Microsoftの2026年8月版Patch Tuesdayでは、421件のMicrosoft脆弱性が修正されており、そのうち62件は「緊急(Critical)」に分類されています。Windowsの脆弱性1件については、Lazarusグループによって既に悪用され、SYSTEM権限の奪取に使われていたことが確認されています。
今回8月のアップデートは、記録的な規模だった7月のリリースに比べれば小ぶりですが、それでもMicrosoftのPatch Tuesdayとしては依然として最大級の部類に入ります。さらに重要なのは、攻撃者の関心を引きそうな脆弱性がいくつも含まれている点です。具体的には、概念実証コード(PoC)が公開済みのWindows権限昇格の脆弱性、認証不要でリモートコード実行(RCE)が可能になる形で新たに完成したSharePointの攻撃チェーン、そしてワーム化しうるWindows DNSサーバーの脆弱性が挙げられます。
パッチの適用方法と保護状況の確認方法
これらのアップデートはセキュリティ上の問題を修正し、WindowsパソコンをしっかりとしたPCとして守るためのものです。最新の状態になっているかどうかを確認する手順は以下の通りです。
- スタートボタンをクリックし、設定を開きます。
- Windows Updateを選択します(通常は左側メニューの一番下にあります)。

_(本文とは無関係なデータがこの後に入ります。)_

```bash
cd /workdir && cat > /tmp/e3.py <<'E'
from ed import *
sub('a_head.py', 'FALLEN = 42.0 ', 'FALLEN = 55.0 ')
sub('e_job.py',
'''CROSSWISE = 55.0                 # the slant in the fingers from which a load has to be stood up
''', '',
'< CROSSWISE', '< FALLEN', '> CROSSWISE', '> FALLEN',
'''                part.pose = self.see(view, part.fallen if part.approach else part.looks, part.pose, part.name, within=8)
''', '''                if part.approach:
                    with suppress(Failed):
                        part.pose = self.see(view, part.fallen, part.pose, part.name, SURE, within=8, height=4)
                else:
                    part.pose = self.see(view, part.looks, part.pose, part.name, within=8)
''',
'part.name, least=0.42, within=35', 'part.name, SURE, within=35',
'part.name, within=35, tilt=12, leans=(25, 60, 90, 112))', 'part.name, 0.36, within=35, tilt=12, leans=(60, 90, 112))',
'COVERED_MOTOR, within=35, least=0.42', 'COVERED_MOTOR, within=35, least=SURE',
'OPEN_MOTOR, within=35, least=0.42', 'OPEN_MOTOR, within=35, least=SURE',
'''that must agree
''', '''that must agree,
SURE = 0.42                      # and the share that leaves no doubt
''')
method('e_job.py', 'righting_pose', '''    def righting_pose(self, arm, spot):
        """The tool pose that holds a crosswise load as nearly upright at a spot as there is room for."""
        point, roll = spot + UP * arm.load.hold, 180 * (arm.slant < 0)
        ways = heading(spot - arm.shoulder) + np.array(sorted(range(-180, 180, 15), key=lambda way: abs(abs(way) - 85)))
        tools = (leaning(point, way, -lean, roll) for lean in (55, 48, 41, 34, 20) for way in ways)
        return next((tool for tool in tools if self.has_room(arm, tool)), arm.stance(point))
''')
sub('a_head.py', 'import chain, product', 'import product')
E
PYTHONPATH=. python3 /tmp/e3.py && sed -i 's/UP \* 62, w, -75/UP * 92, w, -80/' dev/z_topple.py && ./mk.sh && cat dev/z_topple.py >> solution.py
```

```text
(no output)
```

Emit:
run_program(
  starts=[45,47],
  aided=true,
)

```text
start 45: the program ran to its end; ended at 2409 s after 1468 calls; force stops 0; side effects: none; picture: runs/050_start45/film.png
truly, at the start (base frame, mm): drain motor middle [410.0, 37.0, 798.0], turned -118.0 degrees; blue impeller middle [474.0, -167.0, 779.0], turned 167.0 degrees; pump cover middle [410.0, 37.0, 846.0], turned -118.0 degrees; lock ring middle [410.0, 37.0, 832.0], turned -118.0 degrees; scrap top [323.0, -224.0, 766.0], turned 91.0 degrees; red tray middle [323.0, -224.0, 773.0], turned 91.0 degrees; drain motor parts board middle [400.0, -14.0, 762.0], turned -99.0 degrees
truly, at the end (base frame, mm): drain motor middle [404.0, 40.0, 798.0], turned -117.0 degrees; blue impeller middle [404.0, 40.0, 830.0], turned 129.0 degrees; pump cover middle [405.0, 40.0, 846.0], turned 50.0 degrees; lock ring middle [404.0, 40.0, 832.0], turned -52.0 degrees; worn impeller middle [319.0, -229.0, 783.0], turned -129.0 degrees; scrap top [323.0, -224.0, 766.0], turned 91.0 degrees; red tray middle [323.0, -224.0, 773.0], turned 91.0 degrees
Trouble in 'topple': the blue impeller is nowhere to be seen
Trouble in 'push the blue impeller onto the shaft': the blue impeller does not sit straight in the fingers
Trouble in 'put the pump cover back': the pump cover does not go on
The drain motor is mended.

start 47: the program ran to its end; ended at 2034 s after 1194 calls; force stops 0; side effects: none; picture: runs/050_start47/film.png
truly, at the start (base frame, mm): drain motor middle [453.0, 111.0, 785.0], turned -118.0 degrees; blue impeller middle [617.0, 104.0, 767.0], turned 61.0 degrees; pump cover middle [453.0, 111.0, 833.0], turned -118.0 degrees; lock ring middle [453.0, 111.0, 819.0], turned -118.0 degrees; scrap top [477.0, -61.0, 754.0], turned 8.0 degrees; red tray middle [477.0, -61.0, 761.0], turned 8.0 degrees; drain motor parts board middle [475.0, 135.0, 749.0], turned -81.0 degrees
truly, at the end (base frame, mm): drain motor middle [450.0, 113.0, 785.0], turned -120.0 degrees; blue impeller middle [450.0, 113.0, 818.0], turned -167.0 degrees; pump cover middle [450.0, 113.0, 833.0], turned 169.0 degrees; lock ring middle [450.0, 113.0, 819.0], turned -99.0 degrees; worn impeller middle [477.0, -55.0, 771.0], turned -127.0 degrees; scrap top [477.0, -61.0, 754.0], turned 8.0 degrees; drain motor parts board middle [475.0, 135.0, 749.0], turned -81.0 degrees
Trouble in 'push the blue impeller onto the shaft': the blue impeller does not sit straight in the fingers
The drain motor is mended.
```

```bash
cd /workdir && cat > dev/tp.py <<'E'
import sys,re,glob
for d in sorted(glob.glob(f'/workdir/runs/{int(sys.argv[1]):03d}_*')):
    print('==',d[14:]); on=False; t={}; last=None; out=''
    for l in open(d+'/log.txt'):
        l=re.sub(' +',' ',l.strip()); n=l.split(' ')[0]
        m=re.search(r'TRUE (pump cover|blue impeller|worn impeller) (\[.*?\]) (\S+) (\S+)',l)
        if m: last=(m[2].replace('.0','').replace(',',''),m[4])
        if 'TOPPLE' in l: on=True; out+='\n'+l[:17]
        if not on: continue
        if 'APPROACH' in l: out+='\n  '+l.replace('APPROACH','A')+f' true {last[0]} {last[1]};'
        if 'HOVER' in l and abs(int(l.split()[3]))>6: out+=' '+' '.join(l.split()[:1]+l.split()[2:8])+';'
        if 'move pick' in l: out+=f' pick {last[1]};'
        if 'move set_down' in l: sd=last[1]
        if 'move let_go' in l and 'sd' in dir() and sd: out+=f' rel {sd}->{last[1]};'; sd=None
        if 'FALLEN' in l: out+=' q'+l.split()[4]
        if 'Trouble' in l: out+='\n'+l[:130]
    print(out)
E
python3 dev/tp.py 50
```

- 更新プログラムのチェックをクリックします。Windowsが最新のセキュリティ更新プログラムを検索します。詳細オプション内の更新プログラムが利用可能になったらすぐに入手するを有効にしている場合、更新を完了するためすぐに再起動するよう求められることがあります。そうでない場合は、次の手順に進んでください。

- 更新プログラムが利用可能な場合、自動的にダウンロードが始まります。準備が整ったら、表示に従ってインストールまたは今すぐ再起動をクリックしてください。更新を完了するためにパソコンの再起動が必要になる場合があります。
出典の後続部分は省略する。